Inspirations et réflexions sur ma mission d’architecte d’Intérieur

  • Qu’est-ce qu’un habitologue?

    Un habitologue est un professionnel qui accompagne son client dans la compréhension de son habitat, avec ses qualités et ses contraintes. Ainsi éclairé, le client peut s’engager dans une rénovation pertinente en prenant en compte les quatre principes, bases de l’habitologie:
    – Le confort des habitants
    – La salubrité de l’habitat
    – la pérennité de la rénovation
    – la sobriété des ressources mises en œuvre

    Les compétences de l’habitologue sont particulièrement exploitées lors de la rénovation du bâti ancien.
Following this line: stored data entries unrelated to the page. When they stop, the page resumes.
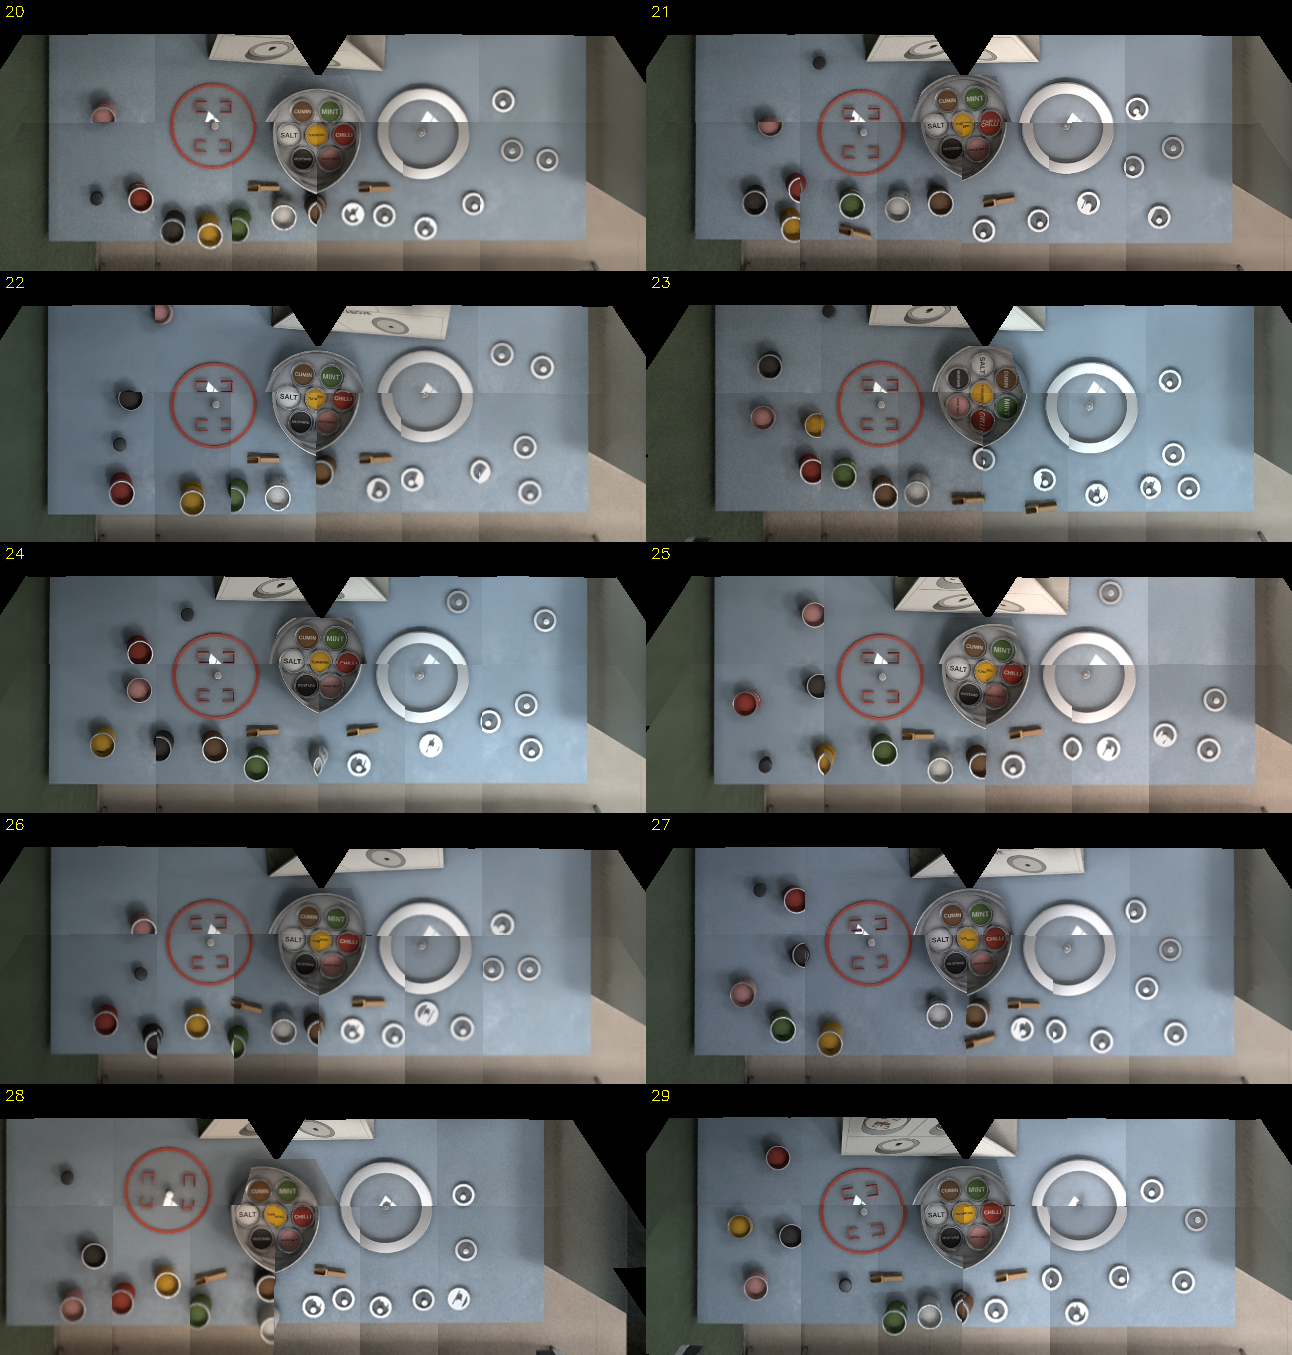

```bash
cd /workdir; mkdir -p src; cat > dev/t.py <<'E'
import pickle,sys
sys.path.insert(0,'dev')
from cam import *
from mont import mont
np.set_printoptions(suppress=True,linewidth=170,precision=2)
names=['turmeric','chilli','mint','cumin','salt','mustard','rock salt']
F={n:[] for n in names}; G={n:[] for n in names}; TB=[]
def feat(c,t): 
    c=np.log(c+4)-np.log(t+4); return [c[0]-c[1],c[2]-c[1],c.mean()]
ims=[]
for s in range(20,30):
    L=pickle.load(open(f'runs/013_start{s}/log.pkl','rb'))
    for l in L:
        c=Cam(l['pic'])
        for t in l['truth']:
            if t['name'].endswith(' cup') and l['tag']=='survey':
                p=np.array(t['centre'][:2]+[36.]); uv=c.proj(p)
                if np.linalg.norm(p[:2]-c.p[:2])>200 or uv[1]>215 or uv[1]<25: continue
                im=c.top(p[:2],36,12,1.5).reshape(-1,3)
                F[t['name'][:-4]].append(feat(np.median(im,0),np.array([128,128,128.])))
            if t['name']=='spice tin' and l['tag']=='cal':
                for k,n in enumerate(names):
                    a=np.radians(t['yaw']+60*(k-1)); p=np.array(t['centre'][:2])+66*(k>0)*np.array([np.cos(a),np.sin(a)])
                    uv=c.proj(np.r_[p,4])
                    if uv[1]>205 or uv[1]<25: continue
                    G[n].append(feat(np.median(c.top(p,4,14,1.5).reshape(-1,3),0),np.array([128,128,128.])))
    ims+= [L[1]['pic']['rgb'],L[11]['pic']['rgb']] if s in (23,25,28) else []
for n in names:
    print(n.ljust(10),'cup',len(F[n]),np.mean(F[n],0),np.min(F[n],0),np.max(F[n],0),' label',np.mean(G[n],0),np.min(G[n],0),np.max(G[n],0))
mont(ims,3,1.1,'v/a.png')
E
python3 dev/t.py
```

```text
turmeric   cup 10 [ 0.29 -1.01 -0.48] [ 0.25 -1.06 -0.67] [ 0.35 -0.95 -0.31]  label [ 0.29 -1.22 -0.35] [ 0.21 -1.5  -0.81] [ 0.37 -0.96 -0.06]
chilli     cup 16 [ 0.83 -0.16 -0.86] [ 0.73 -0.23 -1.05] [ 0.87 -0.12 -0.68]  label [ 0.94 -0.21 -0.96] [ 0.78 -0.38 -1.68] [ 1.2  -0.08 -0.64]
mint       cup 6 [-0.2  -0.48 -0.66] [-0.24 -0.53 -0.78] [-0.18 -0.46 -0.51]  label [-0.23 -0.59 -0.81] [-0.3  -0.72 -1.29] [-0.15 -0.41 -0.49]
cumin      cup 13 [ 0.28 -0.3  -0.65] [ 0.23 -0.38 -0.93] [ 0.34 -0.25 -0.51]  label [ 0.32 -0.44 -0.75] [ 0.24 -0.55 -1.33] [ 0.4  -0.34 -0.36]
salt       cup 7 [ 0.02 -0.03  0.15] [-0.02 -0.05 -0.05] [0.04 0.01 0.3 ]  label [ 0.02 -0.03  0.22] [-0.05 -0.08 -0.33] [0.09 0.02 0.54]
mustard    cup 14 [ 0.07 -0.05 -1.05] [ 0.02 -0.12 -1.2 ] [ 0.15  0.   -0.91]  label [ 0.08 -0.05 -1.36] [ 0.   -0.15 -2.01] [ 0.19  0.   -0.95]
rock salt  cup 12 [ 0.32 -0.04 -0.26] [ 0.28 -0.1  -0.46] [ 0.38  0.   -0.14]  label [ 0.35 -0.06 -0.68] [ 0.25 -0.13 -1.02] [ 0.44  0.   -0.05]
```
    Mais qu’est-ce que le bâti ancien? Ou ne devrait-on pas plutôt parler de bâtis anciens, au pluriel?
    Les bâtis anciens revêtent de multiples formes mais ont en commun d’avoir été construits avant la période d’ébriété énergétique que nous connaissons depuis la seconde guerre mondiale. La fin de la Seconde guerre mondiale marque en effet un point de rupture dans la construction du bâti : il fallait beaucoup (re)construire, vite, avec une main d’œuvre qui s’était raréfiée et dont le savoir-faire s’était érodé.

    Avant cette époque, le béton et l’acier, même s’ils existaient déjà, n’étaient pas utilisés de manière systématique et en grande quantité pour la construction. (Pour mémoire, la production de béton et d’acier est très consommatrice d’énergie)

    Un autre point commun à tous les bâtis anciens est qu’ils ont été construits avant les règlementations thermiques, l’absence de normes entraînant de grandes disparités dans le confort pour ses habitants.

    Production mondiale de barils/an

    Matières premières LOCALES, savoir-faire LOCAL, on construisait “LOCAL” un bâti adapté aux conditions LOCALES: pierres, bois, briques cuites ou crues, terre, paille. C’est pourquoi cela donnait des résultats totalement différents suivant les régions. Jugez par-vous-même.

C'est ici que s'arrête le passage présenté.